|TitleMax recently moved into the building on Little River Turnpike formerly occupied by Jerry's Subs.|
The Fairfax County Board of Supervisors on Nov. 17 approved a Zoning Ordinance amendment to restrict title and payday lenders. These businesses, referred to as “alternative lending institutions,” prey on the poor, charging interest rates as high as 300 percent.
They would be prohibited in commercial revitalization districts (CRDs) and commercial revitalization area (CRAs), which tend to be older areas where the county is trying to encourage redevelopment. Parts of Annandale, Bailey’s Crossroads, and Seven Corners are CRDs.
The amendment would establish a new definition for these institutions. They would be permitted in certain areas zoned for regional retail (C-7) and highway commercial (C-8) uses in non CRD or CRA areas, only under these conditions:
- They would have to be located within a shopping center, as opposed to be being a stand-alone building.
- They could not be located adjacent to or across a public right-of-way from “specifically identified sensitive land uses,” such as a public use, a child care center, or a place of worship.
- They could only be open from 8 a.m. to 6 p.m.
- The storage or sale of automobiles would be prohibited on these sites.
The amendment applies only to new title and payday lenders; existing businesses would not be affected.
Data from the Virginia State Corporation Commission (SCC) shows the number of title and payday lenders operating in Fairfax County increased from 16 in January 2012 to 31 in August 2015.

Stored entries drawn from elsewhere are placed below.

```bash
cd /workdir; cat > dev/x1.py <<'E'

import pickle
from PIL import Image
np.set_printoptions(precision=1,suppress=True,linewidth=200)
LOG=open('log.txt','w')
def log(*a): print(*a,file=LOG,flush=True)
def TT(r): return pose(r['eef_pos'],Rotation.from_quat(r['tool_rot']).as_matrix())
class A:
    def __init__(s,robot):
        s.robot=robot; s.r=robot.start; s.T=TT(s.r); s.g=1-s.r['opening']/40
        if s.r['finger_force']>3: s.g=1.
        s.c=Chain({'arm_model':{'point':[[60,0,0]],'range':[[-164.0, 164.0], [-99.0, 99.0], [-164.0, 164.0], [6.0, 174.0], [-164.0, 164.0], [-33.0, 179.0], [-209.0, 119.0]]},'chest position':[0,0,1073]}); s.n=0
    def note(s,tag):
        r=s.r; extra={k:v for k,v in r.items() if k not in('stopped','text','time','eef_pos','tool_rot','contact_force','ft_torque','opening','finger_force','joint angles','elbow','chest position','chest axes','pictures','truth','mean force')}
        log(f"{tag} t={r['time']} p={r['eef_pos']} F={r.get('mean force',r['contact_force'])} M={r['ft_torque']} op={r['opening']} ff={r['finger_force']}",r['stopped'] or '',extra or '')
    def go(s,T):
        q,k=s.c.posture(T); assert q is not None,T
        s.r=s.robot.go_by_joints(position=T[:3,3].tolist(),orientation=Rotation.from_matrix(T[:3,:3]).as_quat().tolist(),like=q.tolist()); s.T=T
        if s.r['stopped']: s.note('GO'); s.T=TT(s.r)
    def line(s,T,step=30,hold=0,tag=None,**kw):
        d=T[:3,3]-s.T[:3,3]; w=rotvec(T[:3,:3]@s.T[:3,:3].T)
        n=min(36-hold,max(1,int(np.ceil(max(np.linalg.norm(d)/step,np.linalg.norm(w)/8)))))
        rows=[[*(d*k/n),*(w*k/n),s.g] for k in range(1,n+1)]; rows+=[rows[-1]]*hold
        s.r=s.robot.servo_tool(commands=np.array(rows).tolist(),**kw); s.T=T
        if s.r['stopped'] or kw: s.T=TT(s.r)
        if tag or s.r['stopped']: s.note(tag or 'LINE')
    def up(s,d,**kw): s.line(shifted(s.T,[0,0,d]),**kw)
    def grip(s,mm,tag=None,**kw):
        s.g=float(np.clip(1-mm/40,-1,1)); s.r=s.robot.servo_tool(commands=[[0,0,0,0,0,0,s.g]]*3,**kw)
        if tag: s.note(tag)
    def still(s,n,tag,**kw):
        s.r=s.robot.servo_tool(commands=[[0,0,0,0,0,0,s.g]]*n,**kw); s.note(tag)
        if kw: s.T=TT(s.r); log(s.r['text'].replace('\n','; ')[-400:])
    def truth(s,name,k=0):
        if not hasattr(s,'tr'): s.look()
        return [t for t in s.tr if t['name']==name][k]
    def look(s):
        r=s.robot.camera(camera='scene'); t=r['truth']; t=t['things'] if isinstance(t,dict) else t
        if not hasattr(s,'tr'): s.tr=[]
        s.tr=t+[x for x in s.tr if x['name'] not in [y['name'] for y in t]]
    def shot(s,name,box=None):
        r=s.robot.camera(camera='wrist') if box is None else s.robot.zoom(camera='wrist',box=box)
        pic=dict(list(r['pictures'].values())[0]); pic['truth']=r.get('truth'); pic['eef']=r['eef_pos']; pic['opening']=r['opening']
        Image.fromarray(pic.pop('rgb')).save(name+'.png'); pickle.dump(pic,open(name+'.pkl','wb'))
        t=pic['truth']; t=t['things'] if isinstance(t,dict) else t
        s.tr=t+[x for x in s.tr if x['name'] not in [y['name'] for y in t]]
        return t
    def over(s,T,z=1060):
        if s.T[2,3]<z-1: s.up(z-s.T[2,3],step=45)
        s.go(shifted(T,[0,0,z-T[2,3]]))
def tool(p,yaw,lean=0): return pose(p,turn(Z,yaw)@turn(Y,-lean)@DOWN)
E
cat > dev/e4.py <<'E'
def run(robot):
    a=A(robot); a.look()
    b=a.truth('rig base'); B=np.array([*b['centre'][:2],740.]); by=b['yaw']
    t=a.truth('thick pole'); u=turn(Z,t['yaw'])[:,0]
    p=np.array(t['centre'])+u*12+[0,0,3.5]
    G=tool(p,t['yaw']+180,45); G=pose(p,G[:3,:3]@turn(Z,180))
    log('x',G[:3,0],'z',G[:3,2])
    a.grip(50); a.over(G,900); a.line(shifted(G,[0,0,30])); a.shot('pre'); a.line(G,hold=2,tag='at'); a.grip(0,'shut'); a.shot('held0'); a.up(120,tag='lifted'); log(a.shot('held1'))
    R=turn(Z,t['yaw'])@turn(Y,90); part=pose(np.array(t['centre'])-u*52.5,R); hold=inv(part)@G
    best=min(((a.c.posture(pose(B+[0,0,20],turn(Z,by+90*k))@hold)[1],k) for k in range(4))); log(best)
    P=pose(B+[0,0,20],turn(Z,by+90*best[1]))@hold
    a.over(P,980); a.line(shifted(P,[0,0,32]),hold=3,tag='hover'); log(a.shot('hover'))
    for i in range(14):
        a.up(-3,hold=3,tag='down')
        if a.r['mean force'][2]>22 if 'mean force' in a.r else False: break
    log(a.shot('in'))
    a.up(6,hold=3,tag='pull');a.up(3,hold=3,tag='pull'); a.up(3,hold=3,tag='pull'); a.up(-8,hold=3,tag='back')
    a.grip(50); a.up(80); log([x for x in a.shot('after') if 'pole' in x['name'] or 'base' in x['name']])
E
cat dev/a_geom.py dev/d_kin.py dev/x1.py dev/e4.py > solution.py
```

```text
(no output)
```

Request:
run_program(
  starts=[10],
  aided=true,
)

There are 10 of these businesses in Mason District, including three Title Max stores, two Advance America, two Loan Max, two Fast Auto Loans and one Ace Cash Express store. Those stores attract many borrowers from Maryland the District of Columbia, which have have stricter laws on alternative lending.
These businesses tend to cluster disproportionately in low to moderate-income areas, around concentrations of lower-wage workers, and near military bases, the county staff report states. They also tend to cluster in the same areas, such as along Arlington Boulevard, Little Turnpike, and Richmond Highway.
Predatory lenders target poor and desperate people, who often don’t understand what they are signing and end up having their vehicles repossessed.
The staff report sites a study by California State University, Northridge, that says a concentration of “fringe banking institutions,” such as payday lenders, “may constitute a visible sign of neighborhood decline and signal to potential troublemakers that informal social control is weak at best.”